Authors are expected to consider the ethical implications and potential societal impact of their work. Papers that raise ethical concerns, such as those involving human subjects, user data, or real-world vulnerability analysis, must include a dedicated "Ethical Considerations" section. This section should discuss the balance of risks vs. benefits and the steps taken to minimize potential harm (e.g., responsible disclosure, data anonymization). Note that institutional (IRB/ERB) approval is neither strictly necessary nor always sufficient to demonstrate ethical conduct; we expect authors to reason about the ethics of their work beyond ensuring institutional compliance. For detailed guidance on community standards, we follow the USENIX Security'26 Ethics Policy. This section does not count toward the page limit and should be placed after the 12-page main content.

This edition of ACM CCS adopts an Open Science policy to strengthen the transparency, reproducibility, and long-term impact of published research. Authors are expected to share the artifacts underlying their results (such as code, datasets, models, scripts, and documentation) whenever legally, ethically, and practically possible. Each submitted paper must include an ``Open Science" appendix. More details can be found on the conference call for papers page.

Providing Artifacts at Submission Time: Artifacts are required for submissions whose contributions fundamentally rely on an implementation, experimental evaluation, system, tool, or dataset. This includes, but is not limited to, papers that: (1) Introduce a new system, library, or tool. (2) Present experimental results derived from an implementation. (3) Propose a new benchmark, dataset, or data collection methodology. If reviewers determine that a central contribution cannot be properly evaluated without accessing artifacts that are neither provided nor convincingly justified in the Open Science appendix (as required by the Open Science Policy), the paper may be rejected. All artifacts will be treated with the same strict confidentiality as the manuscript. Access is restricted to the assigned PC members, who may use artifacts only for the purpose of evaluating the paper. Any unauthorized use, sharing, or downloading for personal or professional purposes constitutes a serious ethical violation and may result in removal from the PC and additional sanctions (such as bans on future service or submissions).
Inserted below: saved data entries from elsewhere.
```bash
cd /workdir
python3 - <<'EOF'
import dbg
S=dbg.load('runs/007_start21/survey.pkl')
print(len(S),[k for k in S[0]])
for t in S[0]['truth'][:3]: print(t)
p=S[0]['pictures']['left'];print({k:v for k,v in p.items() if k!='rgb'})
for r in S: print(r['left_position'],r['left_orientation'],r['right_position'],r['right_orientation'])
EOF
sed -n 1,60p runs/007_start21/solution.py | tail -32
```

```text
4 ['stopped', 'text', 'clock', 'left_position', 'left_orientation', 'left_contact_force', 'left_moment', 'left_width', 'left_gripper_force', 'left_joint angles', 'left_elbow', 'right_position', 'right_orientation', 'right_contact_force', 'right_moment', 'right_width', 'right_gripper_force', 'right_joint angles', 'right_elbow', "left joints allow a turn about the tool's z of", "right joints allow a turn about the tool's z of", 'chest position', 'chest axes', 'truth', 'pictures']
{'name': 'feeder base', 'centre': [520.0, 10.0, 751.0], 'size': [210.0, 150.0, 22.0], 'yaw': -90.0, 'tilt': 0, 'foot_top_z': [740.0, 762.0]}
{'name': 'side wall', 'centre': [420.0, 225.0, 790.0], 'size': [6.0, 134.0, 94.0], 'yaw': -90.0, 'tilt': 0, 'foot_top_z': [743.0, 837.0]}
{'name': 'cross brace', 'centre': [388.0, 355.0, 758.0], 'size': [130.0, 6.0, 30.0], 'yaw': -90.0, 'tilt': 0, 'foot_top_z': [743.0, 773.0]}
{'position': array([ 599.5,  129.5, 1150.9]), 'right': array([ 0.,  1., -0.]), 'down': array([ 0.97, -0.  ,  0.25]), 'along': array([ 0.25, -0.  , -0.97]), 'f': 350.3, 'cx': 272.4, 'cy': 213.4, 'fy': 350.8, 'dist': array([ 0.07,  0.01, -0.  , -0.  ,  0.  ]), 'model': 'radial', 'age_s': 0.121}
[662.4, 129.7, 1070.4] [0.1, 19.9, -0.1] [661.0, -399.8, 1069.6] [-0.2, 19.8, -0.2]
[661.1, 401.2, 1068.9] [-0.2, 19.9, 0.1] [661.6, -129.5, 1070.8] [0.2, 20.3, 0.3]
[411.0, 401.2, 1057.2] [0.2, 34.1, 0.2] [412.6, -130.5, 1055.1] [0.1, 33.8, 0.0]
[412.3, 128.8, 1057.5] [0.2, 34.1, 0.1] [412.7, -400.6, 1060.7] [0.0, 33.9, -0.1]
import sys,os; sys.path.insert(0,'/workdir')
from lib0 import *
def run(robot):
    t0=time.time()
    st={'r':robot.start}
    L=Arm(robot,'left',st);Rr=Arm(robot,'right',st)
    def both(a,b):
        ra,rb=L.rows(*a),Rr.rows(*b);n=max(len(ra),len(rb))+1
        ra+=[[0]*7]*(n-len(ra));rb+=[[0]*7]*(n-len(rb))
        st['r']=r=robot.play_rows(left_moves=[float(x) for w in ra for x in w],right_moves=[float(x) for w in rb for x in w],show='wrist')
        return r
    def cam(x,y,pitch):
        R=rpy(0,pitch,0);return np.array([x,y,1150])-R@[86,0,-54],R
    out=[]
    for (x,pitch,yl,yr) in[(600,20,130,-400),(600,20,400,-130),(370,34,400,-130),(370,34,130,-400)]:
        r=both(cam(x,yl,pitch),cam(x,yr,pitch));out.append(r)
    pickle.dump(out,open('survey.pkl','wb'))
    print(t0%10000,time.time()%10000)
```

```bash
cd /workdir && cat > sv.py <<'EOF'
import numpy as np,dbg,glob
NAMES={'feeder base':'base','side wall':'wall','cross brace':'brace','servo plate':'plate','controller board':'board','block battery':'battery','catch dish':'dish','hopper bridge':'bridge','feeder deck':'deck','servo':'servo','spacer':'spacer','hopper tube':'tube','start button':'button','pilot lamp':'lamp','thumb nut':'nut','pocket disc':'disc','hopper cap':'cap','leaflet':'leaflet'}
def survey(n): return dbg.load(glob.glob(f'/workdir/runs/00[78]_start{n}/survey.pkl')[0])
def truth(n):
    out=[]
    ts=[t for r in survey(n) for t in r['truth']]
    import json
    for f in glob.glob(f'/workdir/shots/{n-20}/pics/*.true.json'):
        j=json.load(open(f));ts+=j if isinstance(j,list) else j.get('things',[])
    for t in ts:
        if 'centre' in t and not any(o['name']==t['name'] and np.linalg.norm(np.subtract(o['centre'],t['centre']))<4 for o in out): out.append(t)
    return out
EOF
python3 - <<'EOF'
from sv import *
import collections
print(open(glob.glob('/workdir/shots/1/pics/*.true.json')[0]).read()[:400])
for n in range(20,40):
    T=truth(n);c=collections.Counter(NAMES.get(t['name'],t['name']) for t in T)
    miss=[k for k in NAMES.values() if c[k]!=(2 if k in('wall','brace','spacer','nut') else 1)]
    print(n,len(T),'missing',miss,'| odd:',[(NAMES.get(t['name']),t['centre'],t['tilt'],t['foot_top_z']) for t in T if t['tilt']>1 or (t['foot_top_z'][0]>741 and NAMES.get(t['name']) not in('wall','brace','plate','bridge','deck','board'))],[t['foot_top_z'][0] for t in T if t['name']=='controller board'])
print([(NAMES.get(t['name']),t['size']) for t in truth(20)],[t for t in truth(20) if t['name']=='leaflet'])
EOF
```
Policy on the Use of Generative AI and LLMs: ACM CCS follows the ACM Policy on Authorship regarding the use of generative AI tools. More details about the guidelines when using Large Language Models (LLMs) and other generative AI tools (e.g., ChatGPT, Claude, Copilot) can be found on the conference call for papers page.

Special note for Machine Learning papers submitting to CCS: Machine learning has become pervasive across security and privacy research. To ensure papers are directed to the most appropriate tracks and to clarify what constitutes a good fit for CCS, we provide the following guidelines:
- ML for Security and Privacy Problems: If ML is used to solve a security or privacy issue, submit the paper in the track that better aligns with the primary field of the problem being addressed, not "Security and Privacy of MLÓ.
- Security and Privacy of Machine Learning: If your work directly addresses the security or privacy of ML itself, the Security and Privacy of Machine Learning track is the right fit. This must also be stated in the Track Justification Statement, clarifying the authors' decision not to submit to a domain-specific track (e.g., Web Security, Software Security).

The paper evaluation needs to be linked to the threat model and scenario motivating the paper. Strong submissions produce generalizable contributions such as frameworks for risk assessment, attack patterns that generalize across models, systematic problem characterizations, or principled defenses with clear justification. Papers that present collections of examples or trial-and-error probes, or approaches lacking methodical rigor, will be considered out of scope. Purely theoretical ML works without actionable security insights are out of scope, as are papers focusing on generic ML properties (e.g., robustness to natural noise) that lack clear security implications.

For more information, please see https://www.sigsac.org/ccs/CCS2026/call-for/call-for-papers.html.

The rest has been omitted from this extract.